There are limits to the natural resources of the United States, and of the entire planet. But little thought and effort are going into ways to stabilize the number of people needing those resources.

We do not have to look far for examples of people outpacing limited resources. Just last summer, for instance, Atlanta ran short of water while several other areas were badly hurt by droughts.

Some day, possibly by mid-century, there will be a great movement to stabilize the population of the United States. But by then it may be too late.

People use resources and people pollute; more people use more resources and create more pollution.

Present arguments over the burdens and the benefits of illegal immigrants will seem irrelevant as we all descend toward a poorer world.

Carleton W. Brown


CDC spin won't end concern on vaccines

In The Sun's article "CDC scrambles to reassure on vaccine safety" (March 7), reporter Stephanie Desmon claims that "during the years, despite a small and vocal group of parents who insist otherwise, studies have consistently shown no credible link between vaccines and autism."

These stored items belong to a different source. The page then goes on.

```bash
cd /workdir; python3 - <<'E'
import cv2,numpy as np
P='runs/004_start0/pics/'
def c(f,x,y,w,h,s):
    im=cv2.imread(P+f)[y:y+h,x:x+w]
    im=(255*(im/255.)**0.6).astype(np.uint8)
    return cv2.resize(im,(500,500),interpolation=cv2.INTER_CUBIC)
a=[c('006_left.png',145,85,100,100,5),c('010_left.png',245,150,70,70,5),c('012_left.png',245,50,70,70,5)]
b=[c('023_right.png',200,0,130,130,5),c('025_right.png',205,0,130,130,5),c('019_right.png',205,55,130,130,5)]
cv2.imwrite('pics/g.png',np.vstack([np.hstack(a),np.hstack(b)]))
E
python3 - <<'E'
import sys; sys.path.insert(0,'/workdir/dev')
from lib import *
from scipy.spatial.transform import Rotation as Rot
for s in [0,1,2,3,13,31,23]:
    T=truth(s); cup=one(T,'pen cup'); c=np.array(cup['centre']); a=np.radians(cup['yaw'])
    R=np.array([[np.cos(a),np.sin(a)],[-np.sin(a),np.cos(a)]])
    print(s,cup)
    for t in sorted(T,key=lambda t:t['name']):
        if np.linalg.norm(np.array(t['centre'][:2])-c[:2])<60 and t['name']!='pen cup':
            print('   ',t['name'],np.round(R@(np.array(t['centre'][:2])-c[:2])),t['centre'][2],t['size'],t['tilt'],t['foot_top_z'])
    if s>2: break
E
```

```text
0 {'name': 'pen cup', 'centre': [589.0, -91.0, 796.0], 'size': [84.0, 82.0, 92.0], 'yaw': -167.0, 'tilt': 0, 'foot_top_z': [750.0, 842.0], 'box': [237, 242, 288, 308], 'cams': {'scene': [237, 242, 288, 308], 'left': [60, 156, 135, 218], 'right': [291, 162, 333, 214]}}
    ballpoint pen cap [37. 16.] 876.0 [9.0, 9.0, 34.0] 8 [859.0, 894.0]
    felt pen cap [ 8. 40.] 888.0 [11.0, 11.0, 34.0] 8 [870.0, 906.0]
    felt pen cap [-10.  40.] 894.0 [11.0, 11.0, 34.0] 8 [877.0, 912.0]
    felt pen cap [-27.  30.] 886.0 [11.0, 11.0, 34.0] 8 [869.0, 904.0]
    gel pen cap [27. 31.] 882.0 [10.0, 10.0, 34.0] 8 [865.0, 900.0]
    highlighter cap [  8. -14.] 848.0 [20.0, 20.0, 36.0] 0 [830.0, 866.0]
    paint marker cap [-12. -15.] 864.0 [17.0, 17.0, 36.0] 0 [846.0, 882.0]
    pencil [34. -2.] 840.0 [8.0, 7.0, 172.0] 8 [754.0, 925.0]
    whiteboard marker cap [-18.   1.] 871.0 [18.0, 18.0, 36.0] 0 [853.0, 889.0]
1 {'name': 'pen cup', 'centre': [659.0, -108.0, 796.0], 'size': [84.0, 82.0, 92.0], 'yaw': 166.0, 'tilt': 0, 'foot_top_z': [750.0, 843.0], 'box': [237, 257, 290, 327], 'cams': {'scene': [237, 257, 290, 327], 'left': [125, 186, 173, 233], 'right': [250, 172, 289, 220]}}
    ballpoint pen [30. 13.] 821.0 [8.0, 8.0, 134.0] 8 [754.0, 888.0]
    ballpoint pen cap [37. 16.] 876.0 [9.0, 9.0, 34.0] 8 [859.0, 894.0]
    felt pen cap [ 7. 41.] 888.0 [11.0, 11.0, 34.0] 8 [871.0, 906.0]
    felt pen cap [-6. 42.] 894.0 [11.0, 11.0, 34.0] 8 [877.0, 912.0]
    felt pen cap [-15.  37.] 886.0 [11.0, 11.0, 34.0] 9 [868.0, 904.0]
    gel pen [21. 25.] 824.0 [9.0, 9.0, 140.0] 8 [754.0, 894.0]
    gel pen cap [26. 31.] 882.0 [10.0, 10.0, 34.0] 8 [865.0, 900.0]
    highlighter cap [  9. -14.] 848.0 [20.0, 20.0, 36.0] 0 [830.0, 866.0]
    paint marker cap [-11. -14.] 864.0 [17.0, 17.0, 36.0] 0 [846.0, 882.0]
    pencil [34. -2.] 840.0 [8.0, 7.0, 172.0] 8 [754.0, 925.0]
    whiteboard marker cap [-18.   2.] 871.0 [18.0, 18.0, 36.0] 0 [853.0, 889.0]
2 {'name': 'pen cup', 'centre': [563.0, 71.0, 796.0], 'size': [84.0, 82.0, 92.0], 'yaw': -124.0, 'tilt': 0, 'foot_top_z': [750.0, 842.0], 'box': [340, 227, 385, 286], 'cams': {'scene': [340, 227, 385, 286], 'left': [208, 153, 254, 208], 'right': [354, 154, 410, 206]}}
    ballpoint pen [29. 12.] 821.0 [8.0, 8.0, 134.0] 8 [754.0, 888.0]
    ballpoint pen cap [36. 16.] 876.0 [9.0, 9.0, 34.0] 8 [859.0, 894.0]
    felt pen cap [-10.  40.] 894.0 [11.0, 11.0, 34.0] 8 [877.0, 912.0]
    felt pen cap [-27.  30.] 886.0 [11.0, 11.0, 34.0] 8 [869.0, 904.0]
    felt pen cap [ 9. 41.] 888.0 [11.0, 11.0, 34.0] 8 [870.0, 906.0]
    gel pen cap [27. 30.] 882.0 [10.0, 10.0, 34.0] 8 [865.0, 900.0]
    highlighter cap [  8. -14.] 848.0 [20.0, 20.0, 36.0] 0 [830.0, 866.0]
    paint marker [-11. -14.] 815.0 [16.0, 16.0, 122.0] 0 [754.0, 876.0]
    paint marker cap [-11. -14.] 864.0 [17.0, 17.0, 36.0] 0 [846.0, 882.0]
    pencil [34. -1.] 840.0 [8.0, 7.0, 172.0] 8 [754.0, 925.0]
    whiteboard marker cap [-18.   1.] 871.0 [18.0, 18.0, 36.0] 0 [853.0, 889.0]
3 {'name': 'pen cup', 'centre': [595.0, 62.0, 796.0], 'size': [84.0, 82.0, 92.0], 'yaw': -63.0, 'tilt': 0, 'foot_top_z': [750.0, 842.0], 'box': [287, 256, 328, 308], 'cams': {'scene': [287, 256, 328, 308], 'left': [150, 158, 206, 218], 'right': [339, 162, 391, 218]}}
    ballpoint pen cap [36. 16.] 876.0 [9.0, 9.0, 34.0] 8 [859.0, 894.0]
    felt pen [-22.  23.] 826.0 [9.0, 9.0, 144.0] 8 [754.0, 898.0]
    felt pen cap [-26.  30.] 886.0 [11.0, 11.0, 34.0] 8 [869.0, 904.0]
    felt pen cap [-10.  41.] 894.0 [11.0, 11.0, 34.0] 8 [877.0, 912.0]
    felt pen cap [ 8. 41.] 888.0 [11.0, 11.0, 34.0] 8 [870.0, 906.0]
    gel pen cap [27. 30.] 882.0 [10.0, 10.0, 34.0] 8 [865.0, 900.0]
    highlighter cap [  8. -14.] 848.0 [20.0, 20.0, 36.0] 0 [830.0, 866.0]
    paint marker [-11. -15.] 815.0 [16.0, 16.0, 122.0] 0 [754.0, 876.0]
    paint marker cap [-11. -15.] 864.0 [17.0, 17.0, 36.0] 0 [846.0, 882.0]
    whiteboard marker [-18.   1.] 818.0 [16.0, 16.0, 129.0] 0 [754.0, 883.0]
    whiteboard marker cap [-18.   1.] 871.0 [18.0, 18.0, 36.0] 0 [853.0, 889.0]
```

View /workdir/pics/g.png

But the group of parents is not as small as the Centers for Disease Control and Prevention would like to have people think. There are thousands of parents across the country - indeed, across the world - who wholeheartedly believe their children were damaged by vaccines.

This is why officials at the Centers for Disease Control are scrambling to spin the story of Hanna Poling.

It wasn't "autism" but "autism-like" symptoms, they say, aggravated by an "underlying condition." And the underlying condition, mitochondrial disorder, mysteriously cannot be detected.

The CDC is splitting hairs because it is in damage-control mode. But the truth has been found by a federal "vaccine court," and the 4,900 cases that will follow the Poling case before the panel will make the matter more and more difficult for the CDC to spin.

Cindy Waeltermann


The writer is the director of AutismLink.